There was a tidal wave of sadness that engulfed New York City in the days and weeks after the towers fell, as the colossal hole in the ground smoldered on the southern tip of Manhattan. Memorials sprung up in parks and along fences all across the city, with people posting or wearing pictures of their dead and missing loved ones. Every firehouse was shrouded in black, memorials to lost members posted at each door. There were so many funerals that the NYFD asked the public to attend so their widows wouldn’t be alone. The artists in our group gathered to absorb and commiserate as we were coming to understand what happened. The body of one of our colleagues, Michael Richards, had been found, identified by the wallet in his pocket. We were dumbstruck by all that might imply.

Yet in the midst of all the chaos and trauma, people came together to grieve and to help. Volunteers of all sorts assembled to assist in the herculean task of cleaning up Ground Zero.

Something I noticed then was the divergent ways people reacted to the catastrophe, mostly coalescing into two camps: those who asked “Why would anyone hate us so much that they would resort to such madness?”, and “They hate our freedom. Bomb them all back to the Stone Age.” The official responses boiled down to “let’s get to the bottom of this, find out who is behind it, and bring them to justice”, or “This was an act of war which cannot go unanswered in kind.” There was a brief window when our collective response might have been reasonably tempered, to treat the terrorist attacks as a criminal act, work with international allies, and prosecute the perpetrators accordingly, as we did when Islamic radicals carried out the first attack on the WTC in 1993. With the most obvious perpetrators on Sept. 11th committing suicide in the process, that outcome was distinctly unsatisfying. Even a limited war in Afghanistan, with clear objectives and a definitive end-date, seemed reasonable.

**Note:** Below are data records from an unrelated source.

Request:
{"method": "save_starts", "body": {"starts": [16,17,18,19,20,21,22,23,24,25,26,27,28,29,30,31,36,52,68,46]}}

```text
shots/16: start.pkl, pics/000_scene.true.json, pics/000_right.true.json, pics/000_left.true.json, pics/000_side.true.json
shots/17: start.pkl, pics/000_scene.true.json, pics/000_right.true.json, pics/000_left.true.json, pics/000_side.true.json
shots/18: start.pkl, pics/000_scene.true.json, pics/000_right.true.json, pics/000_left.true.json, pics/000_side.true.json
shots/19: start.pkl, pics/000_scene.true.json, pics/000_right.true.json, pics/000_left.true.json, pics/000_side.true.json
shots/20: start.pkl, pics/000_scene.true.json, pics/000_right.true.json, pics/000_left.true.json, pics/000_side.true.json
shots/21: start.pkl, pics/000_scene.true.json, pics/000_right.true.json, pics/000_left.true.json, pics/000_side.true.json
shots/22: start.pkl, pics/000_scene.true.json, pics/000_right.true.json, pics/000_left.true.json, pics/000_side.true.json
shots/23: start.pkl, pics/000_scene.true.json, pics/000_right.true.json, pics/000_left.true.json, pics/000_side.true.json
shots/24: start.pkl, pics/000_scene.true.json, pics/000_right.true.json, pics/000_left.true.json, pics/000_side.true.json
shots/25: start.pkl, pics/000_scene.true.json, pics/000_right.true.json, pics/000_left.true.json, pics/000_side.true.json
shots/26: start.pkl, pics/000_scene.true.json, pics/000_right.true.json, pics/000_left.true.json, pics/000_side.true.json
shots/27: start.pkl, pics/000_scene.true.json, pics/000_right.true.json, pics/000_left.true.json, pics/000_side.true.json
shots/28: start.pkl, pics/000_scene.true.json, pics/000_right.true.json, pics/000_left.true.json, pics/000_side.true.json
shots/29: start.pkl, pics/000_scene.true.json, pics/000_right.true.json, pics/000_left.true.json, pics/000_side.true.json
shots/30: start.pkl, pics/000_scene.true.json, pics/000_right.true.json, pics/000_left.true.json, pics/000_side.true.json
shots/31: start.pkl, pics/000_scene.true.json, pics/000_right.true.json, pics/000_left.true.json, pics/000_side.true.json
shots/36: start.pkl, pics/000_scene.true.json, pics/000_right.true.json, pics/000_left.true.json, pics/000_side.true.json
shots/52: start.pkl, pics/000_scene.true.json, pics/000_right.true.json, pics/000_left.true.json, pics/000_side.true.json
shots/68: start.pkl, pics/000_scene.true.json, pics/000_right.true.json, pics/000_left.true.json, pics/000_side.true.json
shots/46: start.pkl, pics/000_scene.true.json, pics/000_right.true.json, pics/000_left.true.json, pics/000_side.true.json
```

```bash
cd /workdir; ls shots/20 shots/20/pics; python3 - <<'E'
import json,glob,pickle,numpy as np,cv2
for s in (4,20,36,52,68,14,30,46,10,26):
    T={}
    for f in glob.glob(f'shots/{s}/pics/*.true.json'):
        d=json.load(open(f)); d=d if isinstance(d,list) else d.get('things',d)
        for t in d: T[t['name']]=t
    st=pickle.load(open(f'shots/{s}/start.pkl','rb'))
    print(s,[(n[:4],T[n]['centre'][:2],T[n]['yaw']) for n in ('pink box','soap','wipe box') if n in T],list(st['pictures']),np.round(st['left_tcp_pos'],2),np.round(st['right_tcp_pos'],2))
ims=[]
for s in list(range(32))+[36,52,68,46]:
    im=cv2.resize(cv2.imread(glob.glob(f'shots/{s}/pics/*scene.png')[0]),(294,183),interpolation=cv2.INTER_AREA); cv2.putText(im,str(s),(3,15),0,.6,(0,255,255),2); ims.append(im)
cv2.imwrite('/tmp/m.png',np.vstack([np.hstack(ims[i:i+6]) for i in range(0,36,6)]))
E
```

We were not to act with reason.

The profound grief over what was lost – all those who leapt to their deaths or died at their desks, brave civil servants who gave everything to save others, the loss of innocence that we could live in a country untouched and unchanged by terrorist violence – became a fissure cleaved into cultural discord. While patriotism proliferated, divisions grew. The Bush Administration, sensing the difficulties of winning in the “graveyard of nations”, opted to focus fighting where they thought they could win. Anti-war sentiment against entering Iraq was quickly subsumed by forces intent on capitalizing on our collective grief.

We once talked about “not letting the terrorists win”, by behaving as a free people. Our open society, the ease with which we entered buildings, boarded planes, welcomed strangers, communicated privately, was suddenly up for grabs. An administration that had won legitimacy by a single vote on the Supreme Court, was so eager to show it was in control after being caught flat-footed by the brazen attack, that it entered not one, but two wars. The costs were put on America’s credit card left unpaid, passed to our grandchildren in a woeful lack of critical infrastructure and essential services. The heartfelt patriotism that had joined us, has since hardened into a dangerous nationalism for some, leading to the Jan. 6th attack on our Capitol. We are reaping now what was sown then.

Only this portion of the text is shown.